Harder lessons were learned, too - Blount and his student partner had a VP participant in the Human Dimension who had diabetes and no teeth. They worked hard to help him improve his diet and even connect with a dental clinic. But unfortunately, COVID-19 came back around. The patient got sick, and after a battle in hospice, passed away.

“It was my first patient I lost,” he recalled. “It was meaningful, to learn how far he had come, and how we had worked together. It puts things into perspective.”

For Match Day, Blount hopes to pair with an institution in the Northeast which could allow him to pursue a general surgery residency. Only after five to seven years of that will he be able to specialize in abdominal transplant. His ultimate professional goal is to work at an academic medical center, operating, teaching, and leading.

A CHANCE ENCOUNTER IN THE O.R.

With his free time, Blount is training for a Spartan Race, and has self-taught himself piano, from “Clair de Lune” to Chopin’s Nocturnes, note by note.

His ultimate personal goal is to find a good balance between professional and personal time, which is always the challenge with a medical career in its early stages.

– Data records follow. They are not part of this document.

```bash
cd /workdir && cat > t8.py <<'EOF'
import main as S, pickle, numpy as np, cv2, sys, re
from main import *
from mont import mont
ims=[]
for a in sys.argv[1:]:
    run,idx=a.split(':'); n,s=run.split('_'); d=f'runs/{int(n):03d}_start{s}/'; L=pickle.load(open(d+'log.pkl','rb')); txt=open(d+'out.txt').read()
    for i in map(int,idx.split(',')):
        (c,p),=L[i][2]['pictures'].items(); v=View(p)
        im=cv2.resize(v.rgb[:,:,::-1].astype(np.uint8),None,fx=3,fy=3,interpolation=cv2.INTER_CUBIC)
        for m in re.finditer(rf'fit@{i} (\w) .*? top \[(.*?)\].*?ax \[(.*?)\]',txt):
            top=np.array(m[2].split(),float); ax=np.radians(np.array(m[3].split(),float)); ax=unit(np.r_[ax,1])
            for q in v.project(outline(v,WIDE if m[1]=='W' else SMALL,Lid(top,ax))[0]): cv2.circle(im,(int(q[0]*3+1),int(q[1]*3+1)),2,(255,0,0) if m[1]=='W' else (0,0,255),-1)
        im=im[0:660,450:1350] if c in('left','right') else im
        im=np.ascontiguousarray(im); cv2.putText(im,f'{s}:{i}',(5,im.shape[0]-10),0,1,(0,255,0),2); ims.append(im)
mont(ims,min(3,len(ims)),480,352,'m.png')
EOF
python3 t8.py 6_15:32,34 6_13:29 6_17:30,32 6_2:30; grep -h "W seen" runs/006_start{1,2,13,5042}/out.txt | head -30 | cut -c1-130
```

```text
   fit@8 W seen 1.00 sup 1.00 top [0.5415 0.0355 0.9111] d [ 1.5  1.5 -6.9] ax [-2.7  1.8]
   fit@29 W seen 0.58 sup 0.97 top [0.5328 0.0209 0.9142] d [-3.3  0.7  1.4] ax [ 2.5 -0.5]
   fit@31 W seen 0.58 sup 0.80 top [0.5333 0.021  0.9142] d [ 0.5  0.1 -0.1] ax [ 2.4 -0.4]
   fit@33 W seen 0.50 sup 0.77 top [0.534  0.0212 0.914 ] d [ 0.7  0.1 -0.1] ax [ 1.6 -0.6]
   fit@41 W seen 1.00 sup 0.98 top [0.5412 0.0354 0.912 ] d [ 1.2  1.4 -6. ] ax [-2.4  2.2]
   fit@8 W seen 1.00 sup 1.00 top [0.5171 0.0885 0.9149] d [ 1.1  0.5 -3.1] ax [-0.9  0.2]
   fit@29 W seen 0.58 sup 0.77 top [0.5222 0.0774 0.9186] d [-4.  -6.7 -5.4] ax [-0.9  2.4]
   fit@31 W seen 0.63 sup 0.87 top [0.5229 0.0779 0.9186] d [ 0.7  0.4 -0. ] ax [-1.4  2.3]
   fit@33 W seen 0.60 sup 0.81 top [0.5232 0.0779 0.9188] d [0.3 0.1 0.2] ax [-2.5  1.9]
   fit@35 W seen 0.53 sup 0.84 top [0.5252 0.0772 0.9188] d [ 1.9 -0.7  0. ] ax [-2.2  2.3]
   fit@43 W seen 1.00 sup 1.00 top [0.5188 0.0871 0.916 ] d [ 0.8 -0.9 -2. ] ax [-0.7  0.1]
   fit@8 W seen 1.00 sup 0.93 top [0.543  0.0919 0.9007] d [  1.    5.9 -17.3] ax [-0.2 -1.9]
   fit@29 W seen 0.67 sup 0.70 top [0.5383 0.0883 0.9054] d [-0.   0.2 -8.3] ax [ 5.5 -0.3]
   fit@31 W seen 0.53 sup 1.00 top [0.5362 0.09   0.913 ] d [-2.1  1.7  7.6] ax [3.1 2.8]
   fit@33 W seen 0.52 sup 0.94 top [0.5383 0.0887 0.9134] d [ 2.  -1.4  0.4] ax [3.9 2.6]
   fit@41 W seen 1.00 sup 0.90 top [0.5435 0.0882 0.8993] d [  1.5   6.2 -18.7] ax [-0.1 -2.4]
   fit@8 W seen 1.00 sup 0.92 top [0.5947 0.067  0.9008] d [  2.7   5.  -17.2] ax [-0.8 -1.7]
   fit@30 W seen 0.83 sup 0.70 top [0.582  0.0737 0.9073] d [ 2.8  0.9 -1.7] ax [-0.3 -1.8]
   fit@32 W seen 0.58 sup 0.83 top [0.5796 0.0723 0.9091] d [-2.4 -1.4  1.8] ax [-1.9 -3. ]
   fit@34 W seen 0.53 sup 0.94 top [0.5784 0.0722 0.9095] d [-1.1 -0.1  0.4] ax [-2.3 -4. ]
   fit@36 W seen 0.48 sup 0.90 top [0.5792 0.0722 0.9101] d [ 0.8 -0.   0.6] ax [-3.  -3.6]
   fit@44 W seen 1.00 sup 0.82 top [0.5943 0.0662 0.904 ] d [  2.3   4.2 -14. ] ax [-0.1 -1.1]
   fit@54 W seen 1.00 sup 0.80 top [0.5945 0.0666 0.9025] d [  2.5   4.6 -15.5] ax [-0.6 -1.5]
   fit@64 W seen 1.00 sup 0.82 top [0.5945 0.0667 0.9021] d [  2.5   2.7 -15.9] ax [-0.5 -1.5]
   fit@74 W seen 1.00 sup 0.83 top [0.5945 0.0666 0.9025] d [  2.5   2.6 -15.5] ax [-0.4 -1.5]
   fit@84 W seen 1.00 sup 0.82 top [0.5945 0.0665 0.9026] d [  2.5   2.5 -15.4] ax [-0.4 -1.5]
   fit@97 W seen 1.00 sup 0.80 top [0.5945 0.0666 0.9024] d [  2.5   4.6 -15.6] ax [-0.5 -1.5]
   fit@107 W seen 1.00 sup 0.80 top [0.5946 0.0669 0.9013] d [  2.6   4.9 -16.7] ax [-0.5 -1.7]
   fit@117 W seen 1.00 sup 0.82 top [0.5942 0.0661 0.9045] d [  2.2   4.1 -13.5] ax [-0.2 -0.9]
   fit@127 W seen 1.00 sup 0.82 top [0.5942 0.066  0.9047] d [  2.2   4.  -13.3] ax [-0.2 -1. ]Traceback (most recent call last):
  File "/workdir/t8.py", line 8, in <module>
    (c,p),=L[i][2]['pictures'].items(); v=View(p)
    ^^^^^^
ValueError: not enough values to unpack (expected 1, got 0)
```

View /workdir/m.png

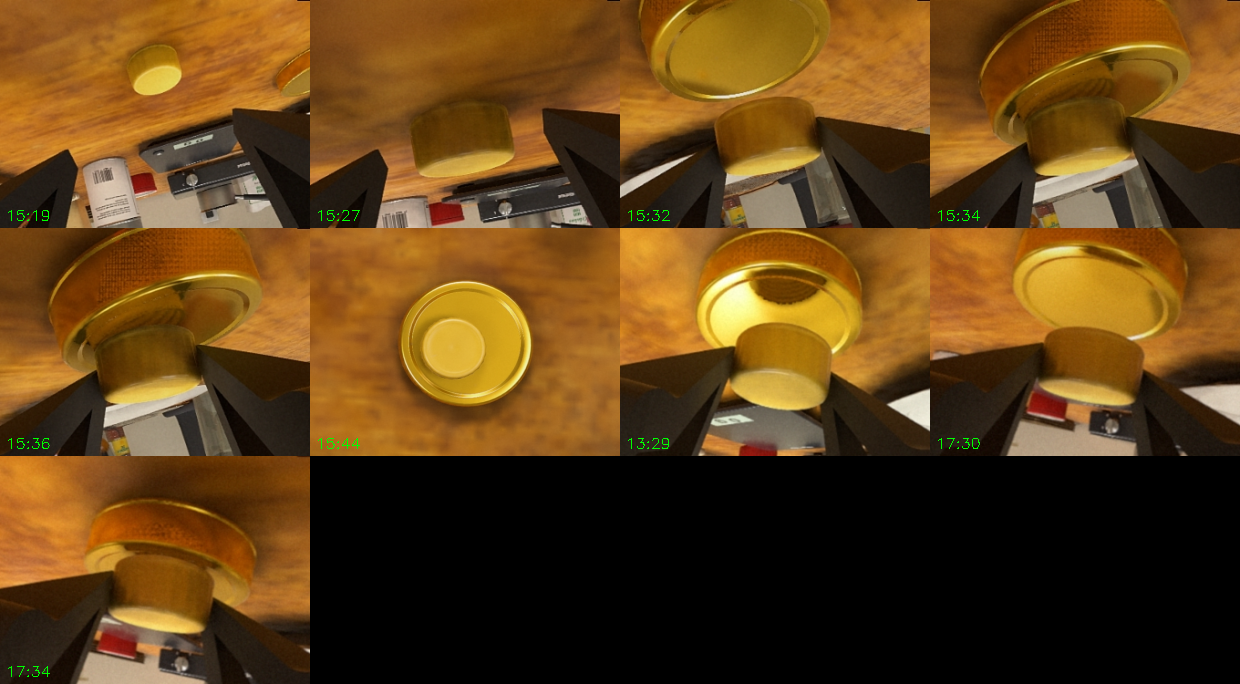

Growing up in Glen Rock, the oldest of four children, Blount played varsity basketball in high school. His younger siblings are growing up healthy - and that sister has recovered well.

Recently that initial inspiration all those years ago, as a boy, came rushing back - and in person. Though his sister had her surgery at New York University, the name he saw listed next to his own during his clerkship looked very, very familiar.

“By chance I ended up scrubbing in with one of those very surgeons on my clerkship at Hackensack who had operated on her 12 years prior,” Blount recalled recently. “It reminded me of why I am on this path.”